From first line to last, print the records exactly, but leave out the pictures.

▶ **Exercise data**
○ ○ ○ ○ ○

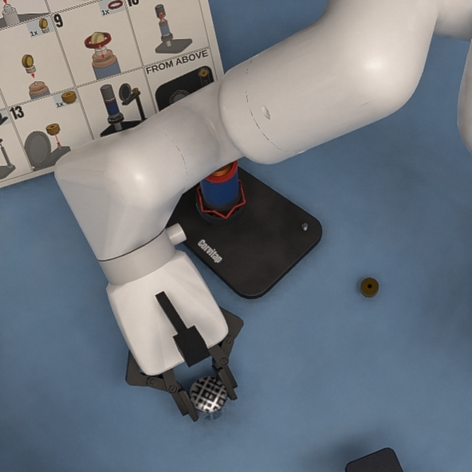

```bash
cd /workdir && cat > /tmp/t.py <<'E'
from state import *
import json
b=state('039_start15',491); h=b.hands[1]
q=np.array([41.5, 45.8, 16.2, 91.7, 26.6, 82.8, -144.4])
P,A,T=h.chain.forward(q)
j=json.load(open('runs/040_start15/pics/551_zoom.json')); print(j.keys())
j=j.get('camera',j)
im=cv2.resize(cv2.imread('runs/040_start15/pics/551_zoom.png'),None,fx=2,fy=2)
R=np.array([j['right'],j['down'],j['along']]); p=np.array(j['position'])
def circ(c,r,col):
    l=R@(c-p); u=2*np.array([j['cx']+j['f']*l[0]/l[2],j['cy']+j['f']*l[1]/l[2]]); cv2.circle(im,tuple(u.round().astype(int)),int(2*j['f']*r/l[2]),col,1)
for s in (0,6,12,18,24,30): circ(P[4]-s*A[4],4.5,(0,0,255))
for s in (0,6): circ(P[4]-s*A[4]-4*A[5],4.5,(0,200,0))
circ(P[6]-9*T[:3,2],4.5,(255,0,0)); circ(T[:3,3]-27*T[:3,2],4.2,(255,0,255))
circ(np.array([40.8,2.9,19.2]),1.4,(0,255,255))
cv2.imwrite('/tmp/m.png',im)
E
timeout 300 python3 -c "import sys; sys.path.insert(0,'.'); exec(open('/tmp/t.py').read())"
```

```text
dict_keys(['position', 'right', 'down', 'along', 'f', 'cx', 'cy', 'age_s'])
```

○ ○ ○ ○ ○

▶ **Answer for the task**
```bash
cd /workdir && cat > /tmp/t.py <<'E'
from state import *
import json
b=state('039_start15',491); h=b.hands[1]
q=np.array([41.5, 45.8, 16.2, 91.7, 26.6, 82.8, -144.4])
P,A,T=h.chain.forward(q)
j=json.load(open('runs/040_start15/pics/551_zoom.json')); print(j.keys())
j=j.get('camera',j)
im=cv2.resize(cv2.imread('runs/040_start15/pics/551_zoom.png'),None,fx=2,fy=2)
R=np.array([j['right'],j['down'],j['along']]); p=np.array(j['position'])
def circ(c,r,col):
    l=R@(c-p); u=2*np.array([j['cx']+j['f']*l[0]/l[2],j['cy']+j['f']*l[1]/l[2]]); cv2.circle(im,tuple(u.round().astype(int)),int(2*j['f']*r/l[2]),col,1)
for s in (0,6,12,18,24,30): circ(P[4]-s*A[4],4.5,(0,0,255))
for s in (0,6): circ(P[4]-s*A[4]-4*A[5],4.5,(0,200,0))
circ(P[6]-9*T[:3,2],4.5,(255,0,0)); circ(T[:3,3]-27*T[:3,2],4.2,(255,0,255))
circ(np.array([40.8,2.9,19.2]),1.4,(0,255,255))
cv2.imwrite('/tmp/m.png',im)
E
timeout 300 python3 -c "import sys; sys.path.insert(0,'.'); exec(open('/tmp/t.py').read())"
```

```text
dict_keys(['position', 'right', 'down', 'along', 'f', 'cx', 'cy', 'age_s'])
```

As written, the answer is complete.